Jim Perrin 

John Ellis Roberts obituary

Head warden of the Snowdonia national park who brought professionalism to mountain rescue
  
  

john ellis roberts
John Ellis Roberts was a pioneer in maintaining and improving mountain footpaths. Photograph: Tracey Evans Photograph: Tracey Evans

John Ellis Roberts, who has died aged 70 in a climbing accident, was for more than three decades head warden of the Snowdonia national park, and a prime mover in setting the mountain rescue organisation in north Wales on a more professional footing.

In 1965, he qualified as a mountain guide and was appointed to the Snowdonia post. Recreational pressure was growing on the mountains of north Wales, and he oversaw the development of a warden service that was a model of its kind. He was a pioneer in maintaining and improving footpaths on the more popular mountains – work that at the time was resisted by an elitist mountaineering establishment, who argued that it made summit access too easy for the unaware masses.

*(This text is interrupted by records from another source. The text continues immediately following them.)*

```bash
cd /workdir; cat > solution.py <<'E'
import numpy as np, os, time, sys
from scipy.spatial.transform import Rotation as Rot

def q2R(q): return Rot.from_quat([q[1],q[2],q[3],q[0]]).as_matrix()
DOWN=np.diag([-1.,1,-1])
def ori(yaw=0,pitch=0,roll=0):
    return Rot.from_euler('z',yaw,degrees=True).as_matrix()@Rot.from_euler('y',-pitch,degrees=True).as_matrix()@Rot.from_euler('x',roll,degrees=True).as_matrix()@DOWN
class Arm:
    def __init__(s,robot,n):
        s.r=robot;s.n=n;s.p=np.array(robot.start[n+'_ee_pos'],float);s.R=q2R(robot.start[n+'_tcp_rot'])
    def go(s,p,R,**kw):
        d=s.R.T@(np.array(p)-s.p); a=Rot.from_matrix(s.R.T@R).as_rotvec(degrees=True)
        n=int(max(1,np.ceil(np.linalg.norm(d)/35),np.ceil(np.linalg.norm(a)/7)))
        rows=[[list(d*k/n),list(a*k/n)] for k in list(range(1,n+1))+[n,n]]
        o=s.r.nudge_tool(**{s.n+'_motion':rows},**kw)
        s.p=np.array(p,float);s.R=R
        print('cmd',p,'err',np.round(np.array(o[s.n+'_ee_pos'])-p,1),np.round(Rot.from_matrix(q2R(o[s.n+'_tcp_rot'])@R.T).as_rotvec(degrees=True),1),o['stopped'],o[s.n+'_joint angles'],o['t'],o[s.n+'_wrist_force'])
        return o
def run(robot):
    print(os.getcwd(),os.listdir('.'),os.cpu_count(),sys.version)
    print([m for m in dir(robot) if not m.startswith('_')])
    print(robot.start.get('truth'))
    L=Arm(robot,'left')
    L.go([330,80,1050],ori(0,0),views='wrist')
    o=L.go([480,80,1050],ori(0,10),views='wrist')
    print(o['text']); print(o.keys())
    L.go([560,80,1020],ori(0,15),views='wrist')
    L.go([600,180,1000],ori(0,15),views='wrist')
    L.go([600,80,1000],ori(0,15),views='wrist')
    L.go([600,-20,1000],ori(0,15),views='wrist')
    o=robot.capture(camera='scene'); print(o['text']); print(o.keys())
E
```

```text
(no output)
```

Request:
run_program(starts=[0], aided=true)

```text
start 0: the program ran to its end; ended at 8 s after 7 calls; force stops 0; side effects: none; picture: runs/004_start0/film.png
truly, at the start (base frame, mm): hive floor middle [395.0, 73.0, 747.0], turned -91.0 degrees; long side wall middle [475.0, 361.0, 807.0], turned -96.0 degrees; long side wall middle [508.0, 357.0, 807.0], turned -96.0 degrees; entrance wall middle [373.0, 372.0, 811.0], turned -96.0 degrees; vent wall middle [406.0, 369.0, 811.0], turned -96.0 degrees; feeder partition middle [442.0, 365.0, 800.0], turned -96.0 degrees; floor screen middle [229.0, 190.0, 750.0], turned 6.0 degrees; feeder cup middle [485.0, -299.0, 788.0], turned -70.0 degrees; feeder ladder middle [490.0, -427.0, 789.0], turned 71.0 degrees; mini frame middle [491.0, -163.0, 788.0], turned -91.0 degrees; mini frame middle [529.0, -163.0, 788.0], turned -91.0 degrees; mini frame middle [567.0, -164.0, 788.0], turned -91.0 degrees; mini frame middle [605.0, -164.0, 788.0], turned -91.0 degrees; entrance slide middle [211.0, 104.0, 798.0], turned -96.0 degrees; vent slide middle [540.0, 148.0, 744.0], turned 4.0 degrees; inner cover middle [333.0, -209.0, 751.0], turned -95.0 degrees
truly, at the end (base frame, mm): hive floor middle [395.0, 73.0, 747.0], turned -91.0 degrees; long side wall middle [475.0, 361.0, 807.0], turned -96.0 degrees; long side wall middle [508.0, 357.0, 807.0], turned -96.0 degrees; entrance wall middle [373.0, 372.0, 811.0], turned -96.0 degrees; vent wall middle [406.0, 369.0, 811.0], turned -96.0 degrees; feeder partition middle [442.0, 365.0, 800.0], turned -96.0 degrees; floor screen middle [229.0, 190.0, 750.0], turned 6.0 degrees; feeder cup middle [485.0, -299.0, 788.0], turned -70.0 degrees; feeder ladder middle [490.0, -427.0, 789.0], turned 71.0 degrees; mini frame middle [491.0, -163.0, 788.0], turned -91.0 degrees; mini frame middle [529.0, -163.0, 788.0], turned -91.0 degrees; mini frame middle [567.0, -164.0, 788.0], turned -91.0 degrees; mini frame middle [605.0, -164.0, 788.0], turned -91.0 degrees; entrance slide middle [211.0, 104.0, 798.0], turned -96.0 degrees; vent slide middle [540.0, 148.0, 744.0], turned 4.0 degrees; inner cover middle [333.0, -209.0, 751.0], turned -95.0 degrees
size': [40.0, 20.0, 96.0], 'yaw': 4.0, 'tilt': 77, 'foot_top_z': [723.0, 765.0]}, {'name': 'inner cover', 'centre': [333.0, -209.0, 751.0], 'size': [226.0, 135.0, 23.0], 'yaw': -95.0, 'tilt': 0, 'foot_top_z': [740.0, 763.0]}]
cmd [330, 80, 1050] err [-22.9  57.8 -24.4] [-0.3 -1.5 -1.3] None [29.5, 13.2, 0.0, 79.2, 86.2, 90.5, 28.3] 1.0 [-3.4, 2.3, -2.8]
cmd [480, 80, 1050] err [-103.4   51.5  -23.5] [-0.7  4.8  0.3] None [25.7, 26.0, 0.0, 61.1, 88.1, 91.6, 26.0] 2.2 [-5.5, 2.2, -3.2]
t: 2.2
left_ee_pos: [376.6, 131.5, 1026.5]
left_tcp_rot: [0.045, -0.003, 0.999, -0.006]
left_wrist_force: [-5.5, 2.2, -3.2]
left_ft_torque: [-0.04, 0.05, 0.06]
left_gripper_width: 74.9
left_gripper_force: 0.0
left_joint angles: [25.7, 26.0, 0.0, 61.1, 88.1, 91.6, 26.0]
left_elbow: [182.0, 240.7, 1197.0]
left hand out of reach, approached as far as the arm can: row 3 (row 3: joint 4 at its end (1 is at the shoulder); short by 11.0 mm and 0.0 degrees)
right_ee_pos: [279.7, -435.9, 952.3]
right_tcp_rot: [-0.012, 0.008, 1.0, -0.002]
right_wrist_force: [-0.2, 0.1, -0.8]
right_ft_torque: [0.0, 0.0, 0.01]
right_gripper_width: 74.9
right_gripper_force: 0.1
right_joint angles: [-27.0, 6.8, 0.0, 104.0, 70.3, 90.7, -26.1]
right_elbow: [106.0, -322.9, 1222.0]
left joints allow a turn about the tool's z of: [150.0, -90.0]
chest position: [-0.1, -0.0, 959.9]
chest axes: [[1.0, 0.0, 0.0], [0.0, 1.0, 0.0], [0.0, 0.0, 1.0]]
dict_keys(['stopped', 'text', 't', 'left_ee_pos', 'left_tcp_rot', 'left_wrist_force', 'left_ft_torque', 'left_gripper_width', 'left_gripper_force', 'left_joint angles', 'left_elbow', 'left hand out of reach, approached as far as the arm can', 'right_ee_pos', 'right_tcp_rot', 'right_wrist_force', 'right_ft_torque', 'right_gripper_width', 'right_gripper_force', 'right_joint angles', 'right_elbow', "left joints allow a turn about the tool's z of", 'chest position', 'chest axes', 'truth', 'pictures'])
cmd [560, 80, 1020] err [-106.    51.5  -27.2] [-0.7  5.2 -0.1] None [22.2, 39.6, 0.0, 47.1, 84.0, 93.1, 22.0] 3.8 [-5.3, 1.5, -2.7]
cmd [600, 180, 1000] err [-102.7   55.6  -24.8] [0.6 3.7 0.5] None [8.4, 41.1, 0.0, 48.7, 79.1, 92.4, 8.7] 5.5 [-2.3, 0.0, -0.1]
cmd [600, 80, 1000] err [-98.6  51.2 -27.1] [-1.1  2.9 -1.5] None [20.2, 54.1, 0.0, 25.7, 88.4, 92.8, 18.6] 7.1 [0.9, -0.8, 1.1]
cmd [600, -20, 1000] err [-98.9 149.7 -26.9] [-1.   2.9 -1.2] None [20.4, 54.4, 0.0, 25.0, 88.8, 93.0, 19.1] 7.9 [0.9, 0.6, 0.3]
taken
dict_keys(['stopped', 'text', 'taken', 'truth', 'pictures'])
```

In seeking to protect the physical fabric of the hills from erosion, John could be found out on the hillsides in all weathers directing, demonstrating and labouring with the footpath maintenance gangs. The great finger stones raised to mark the Watkin path and Miners' track descents from the summit of Snowdon, invaluable to the inexperienced, were his idea. He also negotiated access with local farmers, who were often resentful of weekenders' careless ways.

John was brought up in the slate town of Blaenau Ffestiniog, his mother a staunch chapel goer, his father and grandfather both quarrymen. A monthly treat as a child was to be taken up to his father's place of work, where the message was adamantly put over: "I don't want you to come up here to work."

On leaving the town's grammar school, John became a junior draughtsman at nearby Trawsfynydd nuclear power station – a job that provided him with the means to pursue his interest in mountaineering.

He had started climbing early, exploring the innumerable crags of his home ground. The work at Trawsfynydd and later for the Welsh Water Authority enabled him to travel to more distant hills, including the Alps. He became a more than proficient skier who delighted in leading parties along the Haute Route from France to Switzerland.

He used the Snowdon post to argue long and hard that the rescue services should evolve from ad hoc and voluntary groups into well-trained and equipped staff working from permanent bases. It was a field in which he was very proficient: I remember the 1974 rescue of an injured man from the crevassed stance on Longland's Climb, 400ft up the forbidding precipice of Clogwyn Du'r Arddu on the north flank of Snowdon, which he conducted under hazardous conditions with breathtaking efficiency.

He was the first in Wales to follow the example of Hamish MacInnes of Glencoe, in training and using dogs for mountain search and rescue operations. John's first rescue dog, Bonn – a highly intelligent German shepherd – came to him as gift from Hamish in 1966, and proved her worth almost immediately by finding alive a woman lost for several January days in the Eifionydd hills.

John's inventiveness in tailoring equipment to the task helped not only in rescuing people but also in recovering innumerable crag-fast sheep (the device he invented for this is still called the Roberts bag).

In 1976 he was made MBE. He retired in 1999 and was able to devote more time to mountain activities with his partner, Tracey Evans, who survives him. A first marriage, to Bronwen, ended in divorce.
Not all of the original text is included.